Ну, положим, это мы знаем, на чем держится порядок в России: на солдатских штыках да казачьих шашках. Ежели вы, господин Романов, о продолжении таких порядков мечтаете, то, извините, лучшие, выбранные из народа люди теперь вам этого не позволят! И Тарас Петрович орлом оглядел Георгиевский зал.
– Да исполнятся горячие Мои желания видеть народ Мой счастливым и передать Сыну Моему в наследие государство крепкое, благоустроенное и просвещенное…
Что ж, наши горячие желания совпадают. А вот кому достанется Россия в наследство – это еще вопрос!
– Господь да благословит труды, предстоящие Мне в единении с Государственным советом и Государственной думой… Приступите с благоговением к работе, на которую Я вас призвал, и оправдайте достойно доверие Царя и народа. Бог в помощь Мне и вам.
Царь кончил. Зазвучало справа и слева «ура». Справа – горячее и искреннее, слева – прохладнее и тише. Тем не менее в общем речь думцам понравилась. А величие и великолепие всей церемонии на многих подействовало неотразимо. Из царского дворца большинство думцев вышли если не монархистами, то, по крайней мере, на время очарованными монархией.
Это скоротечное очарование держалось недолго. На всем пути от Зимнего до Таврического дворца думцев встречали толпы революционно настроенных граждан, облепивших набережные и мосты Невы, и вместе с арестантами «Крестов», махавших изо всех окон платками, все дружно скандировали одно радостное и веселое слово: «А-мни-сти-я!» Это магическое слово как мячик легко перелетало от одной набережной к другой, кружилось в воздухе, туманило пьянеющие радужным весельем головы, как будто амнистия бомбометателям и было тем самым главным и неотложным делом, способствующим благу и процветанию государства, о чем только что печалился царь.
Тарас Петрович не пошел на молебен в Таврический, но с ходу вместе с другими радикальными думцами стал обсуждать ответный адрес на тронную речь Николая.
Быстренько выбрав председателем думы московского профессора римского права Муромцева, государевы люди сразу же приступили к государеву делу. Первым выскочил на трибуну заслуженный оппозиционер кадет Петрункевич.
– Долг чести и совести требует, чтобы первое слово, сказанное с этой трибуны, было посвящено тем, кто свою жизнь и свободу пожертвовал делу завоевания русских политических свобод. Господа, вы все знаете и видели только что воочию – народ жаждет амнистии всем политическим заключенным! Мы, как выбранные представители народа, требуем немедленно удовлетворить его законное чаяние!..

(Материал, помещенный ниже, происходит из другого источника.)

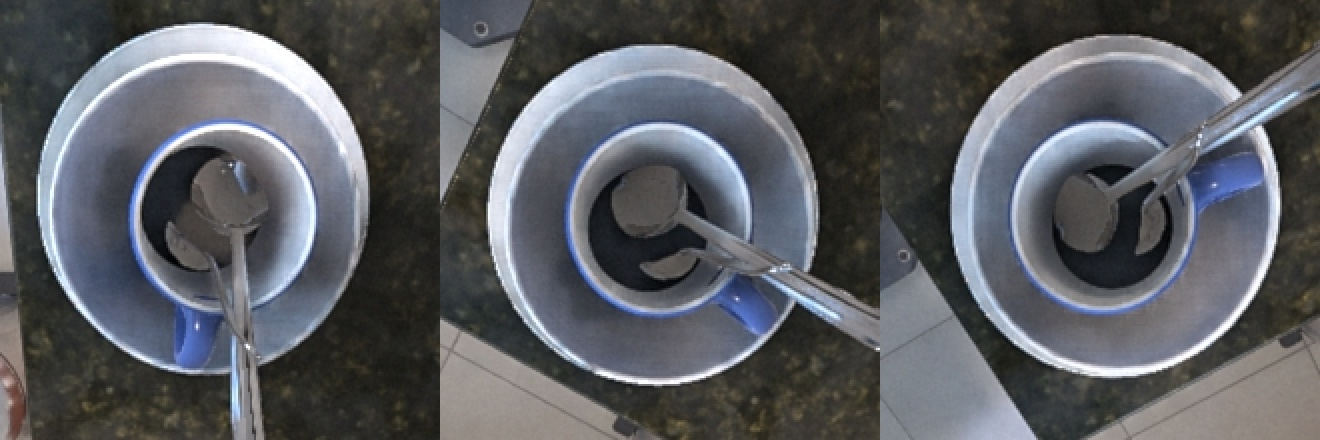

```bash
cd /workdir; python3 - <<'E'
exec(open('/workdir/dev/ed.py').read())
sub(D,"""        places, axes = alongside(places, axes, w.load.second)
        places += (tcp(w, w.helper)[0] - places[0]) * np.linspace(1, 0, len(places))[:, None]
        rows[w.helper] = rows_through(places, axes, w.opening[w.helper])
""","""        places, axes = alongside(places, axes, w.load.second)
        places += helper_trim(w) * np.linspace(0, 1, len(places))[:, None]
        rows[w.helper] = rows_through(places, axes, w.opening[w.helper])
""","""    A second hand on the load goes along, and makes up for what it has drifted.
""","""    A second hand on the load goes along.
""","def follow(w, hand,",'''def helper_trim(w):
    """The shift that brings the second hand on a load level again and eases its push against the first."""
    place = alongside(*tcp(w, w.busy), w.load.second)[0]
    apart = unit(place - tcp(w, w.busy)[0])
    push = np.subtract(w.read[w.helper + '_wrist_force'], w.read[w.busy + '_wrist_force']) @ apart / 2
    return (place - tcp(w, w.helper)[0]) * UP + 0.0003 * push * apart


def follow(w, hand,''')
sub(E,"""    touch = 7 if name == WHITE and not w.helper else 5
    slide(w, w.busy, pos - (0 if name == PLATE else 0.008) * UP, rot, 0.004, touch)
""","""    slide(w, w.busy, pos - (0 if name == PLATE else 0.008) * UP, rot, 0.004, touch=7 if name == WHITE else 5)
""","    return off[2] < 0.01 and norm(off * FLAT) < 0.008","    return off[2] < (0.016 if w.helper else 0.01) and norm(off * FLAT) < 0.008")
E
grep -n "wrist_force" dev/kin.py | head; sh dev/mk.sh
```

Кадета Петрункевича сменил лидер Партии демократических реформ Кузьмин-Караваев.
– Господа, тюрьмы и каторга переполнены борцами за политические права и свободы. Мы знаем, сколько преступлений прикрыто священным именем монарха, сколько крови скрыто под горностаевой мантией, прикрывающей плечи государя императора. Свободная Россия требует освобождения всех, кто пострадал за свободу! Мы требуем отмены смертной казни за политические преступления!
Последовала овация.
На трибуну поднялся недавно вернувшийся из эмиграции профессор Ковалевский.
– Господа, мы все выступаем за немедленную амнистию и отмену смертной казни! Никакие кары не остановят террора! Террор был, есть и будет, пока мы не накажем этих людей… прощением. Да, да! Именно евангельским прощением мы должны наказать всех так называемых террористов!
Крайние левые обиделись.
– О каком прощении в этих стенах идет речь?! Мы не нуждаемся в прощении! Амнистия – это акт элементарной справедливости!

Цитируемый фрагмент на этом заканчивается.